The NOP Final Rule, 205.205 “Crop rotation” states:

“The producer must implement a crop rotation including but not limited to sod, cover crops, green manure crops, and catch crops that provide the following functions that are applicable to the operation:

(a) Maintain or improve soil organic matter content;

(b) Provide for pest management in annual and perennial crops;

(c) Manage deficient or excess plant nutrients; and

(d) Provide erosion control.”

 

 Soilless production systems do not comply with NOP 205.205, because they do not implement crop rotations to maintain or improve soil organic matter content; provide pest management; manage deficient or excess plant nutrients; or provide erosion control.

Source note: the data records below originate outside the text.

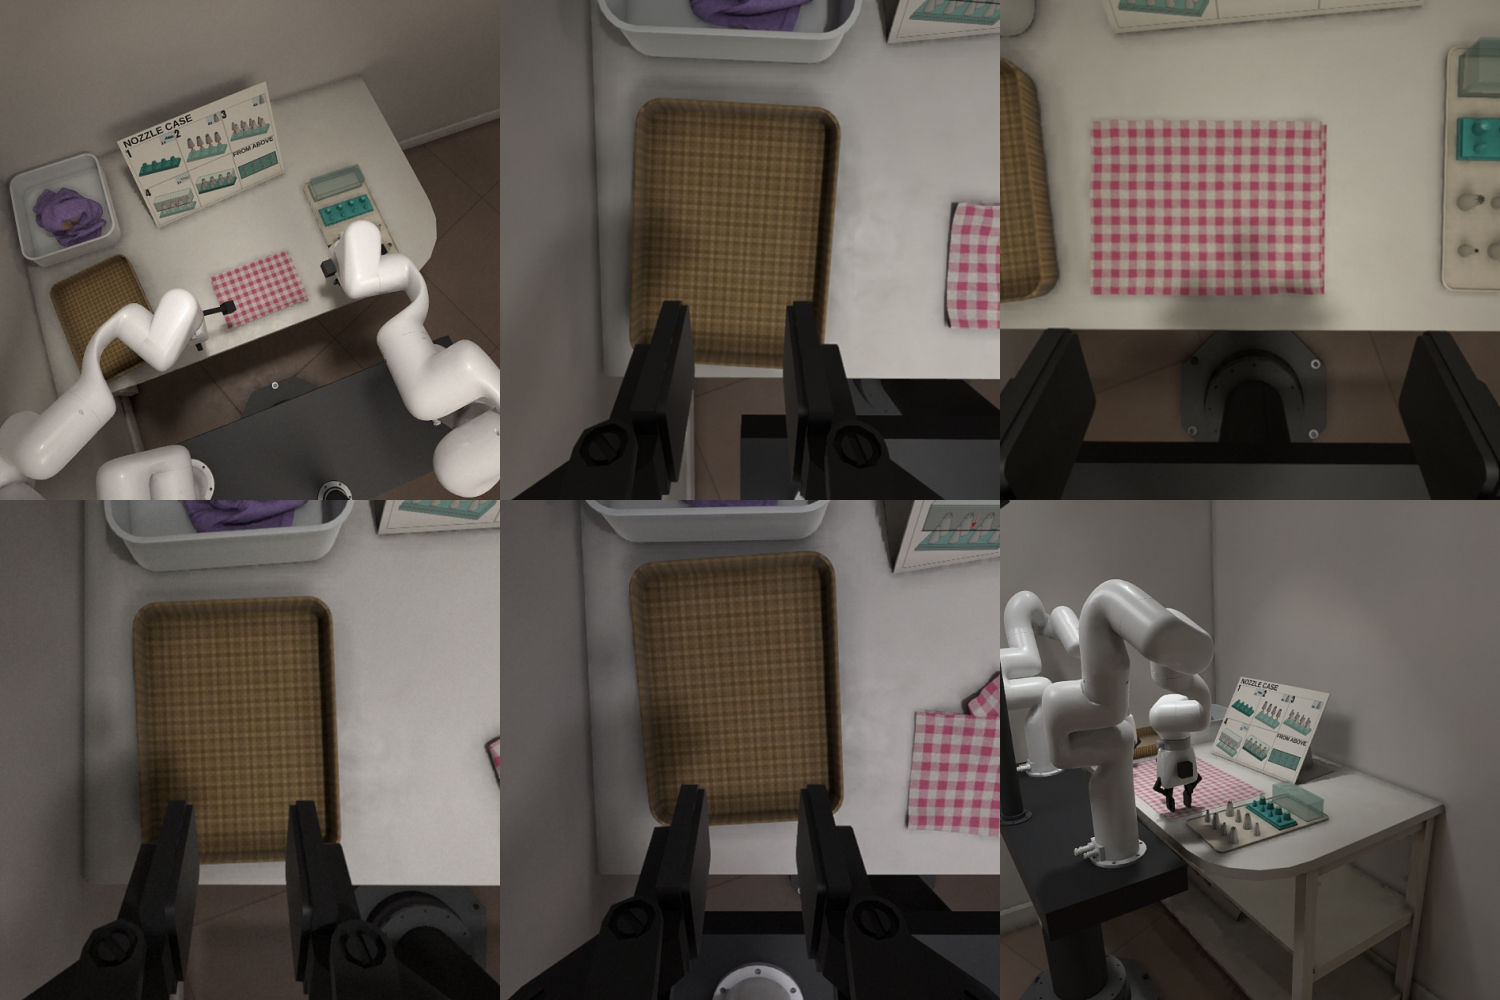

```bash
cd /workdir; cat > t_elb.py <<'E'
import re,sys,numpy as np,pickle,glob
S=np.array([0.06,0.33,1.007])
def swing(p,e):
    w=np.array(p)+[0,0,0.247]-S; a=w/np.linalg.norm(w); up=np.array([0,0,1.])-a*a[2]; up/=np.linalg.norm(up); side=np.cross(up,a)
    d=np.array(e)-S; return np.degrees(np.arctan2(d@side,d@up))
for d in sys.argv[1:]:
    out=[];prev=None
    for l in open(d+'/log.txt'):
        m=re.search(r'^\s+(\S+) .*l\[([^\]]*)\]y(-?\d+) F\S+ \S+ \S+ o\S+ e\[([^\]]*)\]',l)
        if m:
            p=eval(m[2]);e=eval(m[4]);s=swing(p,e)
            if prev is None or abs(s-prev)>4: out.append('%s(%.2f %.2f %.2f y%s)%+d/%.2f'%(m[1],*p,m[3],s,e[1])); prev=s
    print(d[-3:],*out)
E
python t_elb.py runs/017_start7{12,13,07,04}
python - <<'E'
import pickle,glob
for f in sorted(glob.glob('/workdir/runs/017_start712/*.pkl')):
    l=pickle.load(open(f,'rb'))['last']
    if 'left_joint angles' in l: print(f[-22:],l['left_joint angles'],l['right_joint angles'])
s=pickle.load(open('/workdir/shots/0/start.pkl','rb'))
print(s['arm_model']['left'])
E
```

Soilless systems do not comply with the crop rotation requirement, which is a cornerstone of organic production.

 

Finally, soilless production systems do not comply with the NOP Section 205.2 definition of “organic production” because they do not “promote ecological balance and conserve biodiversity” as required by law.

 

Respectfully submitted,

 

Jim Riddle

Blue Fruit Farm

Winona, MN

Former Chair, NOSB

Jim Riddle has been involved in the organic sector since the early 1980's as a producer, inspector, trainer, policy specialist, outreach coordinator, grant program administrator, activist and eater- as well as serving on the National Organic Standards Board. He was a member of the Organic Trade Association since the early 1990's until he resigned in protest in 2013. He was co-author of OTA's American Organic Standards and wrote OTA's comments on the USDA's second proposed organic rule. This is his written testimony submitted to the NOSB before the Denver 2017 meeting.